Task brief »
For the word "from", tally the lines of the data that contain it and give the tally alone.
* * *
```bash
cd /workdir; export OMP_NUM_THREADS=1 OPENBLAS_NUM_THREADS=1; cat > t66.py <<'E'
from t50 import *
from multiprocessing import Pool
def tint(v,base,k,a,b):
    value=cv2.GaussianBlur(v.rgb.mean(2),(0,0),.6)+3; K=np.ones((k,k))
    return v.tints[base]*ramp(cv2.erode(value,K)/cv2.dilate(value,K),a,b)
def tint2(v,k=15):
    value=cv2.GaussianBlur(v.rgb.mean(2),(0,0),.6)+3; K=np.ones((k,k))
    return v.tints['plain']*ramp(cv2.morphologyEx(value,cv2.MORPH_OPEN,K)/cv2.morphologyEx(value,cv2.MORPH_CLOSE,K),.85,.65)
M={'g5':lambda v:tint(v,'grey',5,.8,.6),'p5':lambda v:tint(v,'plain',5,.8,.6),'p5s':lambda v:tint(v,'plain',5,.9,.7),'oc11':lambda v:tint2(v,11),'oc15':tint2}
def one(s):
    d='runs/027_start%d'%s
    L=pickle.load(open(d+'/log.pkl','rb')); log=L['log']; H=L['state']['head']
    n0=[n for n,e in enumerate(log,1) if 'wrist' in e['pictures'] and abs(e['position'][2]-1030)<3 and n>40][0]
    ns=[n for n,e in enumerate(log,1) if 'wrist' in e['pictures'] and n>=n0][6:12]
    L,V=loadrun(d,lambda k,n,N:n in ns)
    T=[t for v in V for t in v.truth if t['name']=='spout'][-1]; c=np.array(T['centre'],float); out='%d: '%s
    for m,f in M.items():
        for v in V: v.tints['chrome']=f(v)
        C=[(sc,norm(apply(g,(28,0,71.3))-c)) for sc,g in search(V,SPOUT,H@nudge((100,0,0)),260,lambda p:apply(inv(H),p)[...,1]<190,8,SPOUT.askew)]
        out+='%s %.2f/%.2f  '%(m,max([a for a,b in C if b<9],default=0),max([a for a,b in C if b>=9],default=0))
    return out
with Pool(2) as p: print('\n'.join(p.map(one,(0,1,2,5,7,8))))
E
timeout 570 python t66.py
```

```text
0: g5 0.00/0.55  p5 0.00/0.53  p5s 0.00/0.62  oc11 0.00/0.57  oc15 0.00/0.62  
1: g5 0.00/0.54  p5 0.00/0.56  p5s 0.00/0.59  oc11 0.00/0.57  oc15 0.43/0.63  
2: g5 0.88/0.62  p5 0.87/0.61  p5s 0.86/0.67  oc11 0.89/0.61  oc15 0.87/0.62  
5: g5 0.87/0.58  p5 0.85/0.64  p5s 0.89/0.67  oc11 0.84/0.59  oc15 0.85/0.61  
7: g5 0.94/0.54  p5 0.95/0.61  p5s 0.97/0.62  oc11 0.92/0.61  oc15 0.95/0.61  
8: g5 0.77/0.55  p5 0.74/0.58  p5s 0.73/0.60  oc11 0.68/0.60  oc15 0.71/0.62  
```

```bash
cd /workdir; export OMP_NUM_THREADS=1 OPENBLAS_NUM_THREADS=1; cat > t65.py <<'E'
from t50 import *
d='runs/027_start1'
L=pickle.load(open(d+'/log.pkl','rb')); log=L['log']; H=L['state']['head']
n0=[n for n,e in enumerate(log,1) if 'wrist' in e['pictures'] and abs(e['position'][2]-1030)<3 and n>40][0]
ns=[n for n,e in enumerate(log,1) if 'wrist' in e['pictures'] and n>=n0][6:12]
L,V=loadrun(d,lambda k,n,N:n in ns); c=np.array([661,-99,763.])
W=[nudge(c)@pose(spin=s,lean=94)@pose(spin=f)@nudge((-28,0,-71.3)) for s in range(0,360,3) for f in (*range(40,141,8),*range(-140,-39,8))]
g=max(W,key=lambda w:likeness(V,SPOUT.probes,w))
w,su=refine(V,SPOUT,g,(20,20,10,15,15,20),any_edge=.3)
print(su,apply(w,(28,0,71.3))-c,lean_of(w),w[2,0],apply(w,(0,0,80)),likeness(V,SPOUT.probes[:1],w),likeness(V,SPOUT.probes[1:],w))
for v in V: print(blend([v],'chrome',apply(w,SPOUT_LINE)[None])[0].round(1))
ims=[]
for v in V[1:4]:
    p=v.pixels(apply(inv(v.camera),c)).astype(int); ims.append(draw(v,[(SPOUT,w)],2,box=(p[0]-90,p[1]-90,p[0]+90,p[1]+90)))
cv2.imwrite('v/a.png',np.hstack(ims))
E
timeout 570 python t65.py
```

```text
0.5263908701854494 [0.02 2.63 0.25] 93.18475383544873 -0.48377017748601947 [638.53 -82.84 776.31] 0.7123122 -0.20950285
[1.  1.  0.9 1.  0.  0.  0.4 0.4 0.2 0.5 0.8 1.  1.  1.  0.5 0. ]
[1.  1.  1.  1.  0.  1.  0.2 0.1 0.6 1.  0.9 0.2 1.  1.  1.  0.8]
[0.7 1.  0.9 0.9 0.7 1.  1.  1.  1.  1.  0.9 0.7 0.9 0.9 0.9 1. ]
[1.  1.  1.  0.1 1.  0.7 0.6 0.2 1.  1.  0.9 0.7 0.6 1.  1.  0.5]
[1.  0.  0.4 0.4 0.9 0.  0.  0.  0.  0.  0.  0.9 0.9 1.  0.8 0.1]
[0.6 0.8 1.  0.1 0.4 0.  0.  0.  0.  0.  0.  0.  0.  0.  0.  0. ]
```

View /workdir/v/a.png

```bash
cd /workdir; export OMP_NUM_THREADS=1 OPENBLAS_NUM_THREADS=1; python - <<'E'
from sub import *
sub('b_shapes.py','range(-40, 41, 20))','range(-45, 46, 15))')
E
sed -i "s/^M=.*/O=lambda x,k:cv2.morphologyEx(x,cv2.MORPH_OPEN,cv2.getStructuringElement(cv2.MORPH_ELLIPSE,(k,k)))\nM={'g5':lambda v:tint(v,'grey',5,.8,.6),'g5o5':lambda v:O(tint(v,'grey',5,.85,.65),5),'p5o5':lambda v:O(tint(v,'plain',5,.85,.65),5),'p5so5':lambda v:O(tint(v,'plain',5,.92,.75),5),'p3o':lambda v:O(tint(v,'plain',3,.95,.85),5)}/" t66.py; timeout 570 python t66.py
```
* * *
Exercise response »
4